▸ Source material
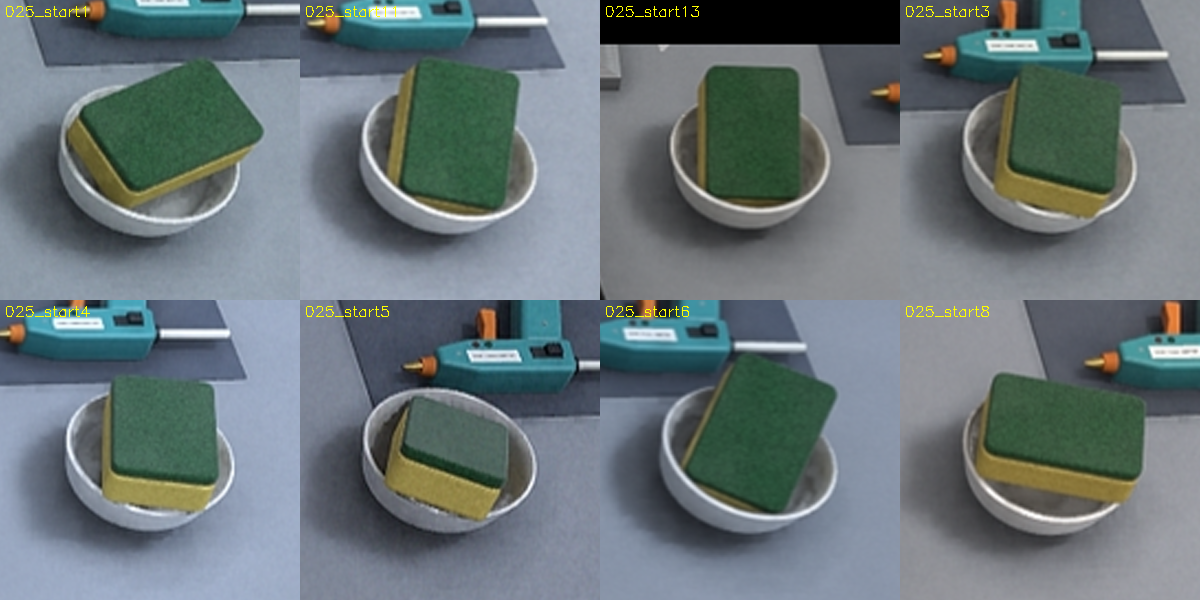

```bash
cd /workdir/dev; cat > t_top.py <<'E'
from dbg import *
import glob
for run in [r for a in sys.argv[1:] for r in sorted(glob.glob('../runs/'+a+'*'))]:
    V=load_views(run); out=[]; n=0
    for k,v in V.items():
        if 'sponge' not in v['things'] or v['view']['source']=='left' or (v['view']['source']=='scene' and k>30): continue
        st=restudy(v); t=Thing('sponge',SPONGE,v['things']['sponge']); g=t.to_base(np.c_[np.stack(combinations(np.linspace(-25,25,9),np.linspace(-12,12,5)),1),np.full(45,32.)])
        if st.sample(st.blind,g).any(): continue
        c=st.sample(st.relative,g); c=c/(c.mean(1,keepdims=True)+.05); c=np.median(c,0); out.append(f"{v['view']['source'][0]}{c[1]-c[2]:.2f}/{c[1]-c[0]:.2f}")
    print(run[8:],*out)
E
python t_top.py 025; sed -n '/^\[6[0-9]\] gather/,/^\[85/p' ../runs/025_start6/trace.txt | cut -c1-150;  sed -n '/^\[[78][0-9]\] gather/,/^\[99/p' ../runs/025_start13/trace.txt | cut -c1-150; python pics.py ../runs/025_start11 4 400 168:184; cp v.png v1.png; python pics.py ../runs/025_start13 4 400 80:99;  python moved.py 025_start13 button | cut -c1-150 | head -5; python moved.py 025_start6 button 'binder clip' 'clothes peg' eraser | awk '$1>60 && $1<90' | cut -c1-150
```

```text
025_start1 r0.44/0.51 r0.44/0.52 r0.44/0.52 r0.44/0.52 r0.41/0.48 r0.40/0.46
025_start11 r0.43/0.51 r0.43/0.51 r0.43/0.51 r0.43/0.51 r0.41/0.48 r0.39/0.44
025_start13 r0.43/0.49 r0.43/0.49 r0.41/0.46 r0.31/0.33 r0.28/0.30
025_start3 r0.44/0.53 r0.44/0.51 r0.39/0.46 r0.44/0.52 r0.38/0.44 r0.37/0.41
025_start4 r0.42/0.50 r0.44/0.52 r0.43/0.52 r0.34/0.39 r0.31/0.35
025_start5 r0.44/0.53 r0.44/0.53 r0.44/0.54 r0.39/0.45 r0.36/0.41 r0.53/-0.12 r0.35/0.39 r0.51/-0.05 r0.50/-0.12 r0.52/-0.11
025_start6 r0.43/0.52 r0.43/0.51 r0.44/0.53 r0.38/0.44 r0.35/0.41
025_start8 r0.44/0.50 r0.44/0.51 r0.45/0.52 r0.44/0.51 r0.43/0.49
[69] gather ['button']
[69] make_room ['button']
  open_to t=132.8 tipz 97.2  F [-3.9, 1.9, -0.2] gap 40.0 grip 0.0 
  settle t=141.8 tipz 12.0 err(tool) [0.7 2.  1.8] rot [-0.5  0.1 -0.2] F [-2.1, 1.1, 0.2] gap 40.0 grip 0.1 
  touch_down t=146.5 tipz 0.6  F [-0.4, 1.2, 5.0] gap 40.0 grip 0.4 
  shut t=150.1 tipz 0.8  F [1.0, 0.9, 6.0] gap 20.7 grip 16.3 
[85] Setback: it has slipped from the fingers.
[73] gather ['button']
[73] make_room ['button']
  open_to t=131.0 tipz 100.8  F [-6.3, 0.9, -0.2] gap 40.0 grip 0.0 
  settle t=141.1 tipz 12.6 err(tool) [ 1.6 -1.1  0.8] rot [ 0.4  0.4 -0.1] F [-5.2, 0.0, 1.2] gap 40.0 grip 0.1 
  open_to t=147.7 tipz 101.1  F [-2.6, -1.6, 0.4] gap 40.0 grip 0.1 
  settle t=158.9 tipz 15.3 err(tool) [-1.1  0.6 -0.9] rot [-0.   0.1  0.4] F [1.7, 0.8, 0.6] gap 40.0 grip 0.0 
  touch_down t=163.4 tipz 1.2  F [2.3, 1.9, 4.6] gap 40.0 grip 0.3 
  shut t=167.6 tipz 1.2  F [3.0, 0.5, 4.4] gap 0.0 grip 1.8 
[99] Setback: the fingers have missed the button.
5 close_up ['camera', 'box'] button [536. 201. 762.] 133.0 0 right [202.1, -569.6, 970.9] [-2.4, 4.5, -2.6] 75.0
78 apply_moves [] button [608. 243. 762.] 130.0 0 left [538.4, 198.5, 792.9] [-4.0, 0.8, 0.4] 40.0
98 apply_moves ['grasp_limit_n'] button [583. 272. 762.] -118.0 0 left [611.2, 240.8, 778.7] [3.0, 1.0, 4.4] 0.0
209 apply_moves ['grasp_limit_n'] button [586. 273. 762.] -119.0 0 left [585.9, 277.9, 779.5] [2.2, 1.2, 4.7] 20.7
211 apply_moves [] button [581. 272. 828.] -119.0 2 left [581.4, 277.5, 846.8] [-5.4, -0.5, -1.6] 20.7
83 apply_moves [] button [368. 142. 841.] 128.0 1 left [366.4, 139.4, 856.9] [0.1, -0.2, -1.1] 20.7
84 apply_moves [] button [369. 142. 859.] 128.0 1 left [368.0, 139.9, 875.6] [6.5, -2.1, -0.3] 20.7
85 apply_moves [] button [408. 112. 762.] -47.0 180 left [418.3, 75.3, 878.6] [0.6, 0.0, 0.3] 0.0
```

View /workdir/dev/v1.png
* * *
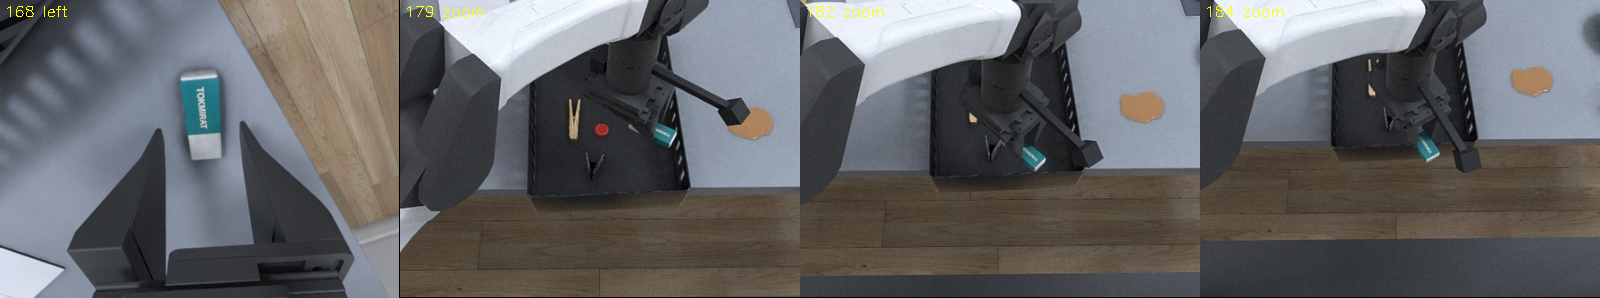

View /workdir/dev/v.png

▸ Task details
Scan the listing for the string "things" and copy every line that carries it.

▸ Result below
        if 'sponge' not in v['things'] or v['view']['source']=='left' or (v['view']['source']=='scene' and k>30): continue
        st=restudy(v); t=Thing('sponge',SPONGE,v['things']['sponge']); g=t.to_base(np.c_[np.stack(combinations(np.linspace(-25,25,9),np.linspace(-12,12,5)),1),np.full(45,32.)])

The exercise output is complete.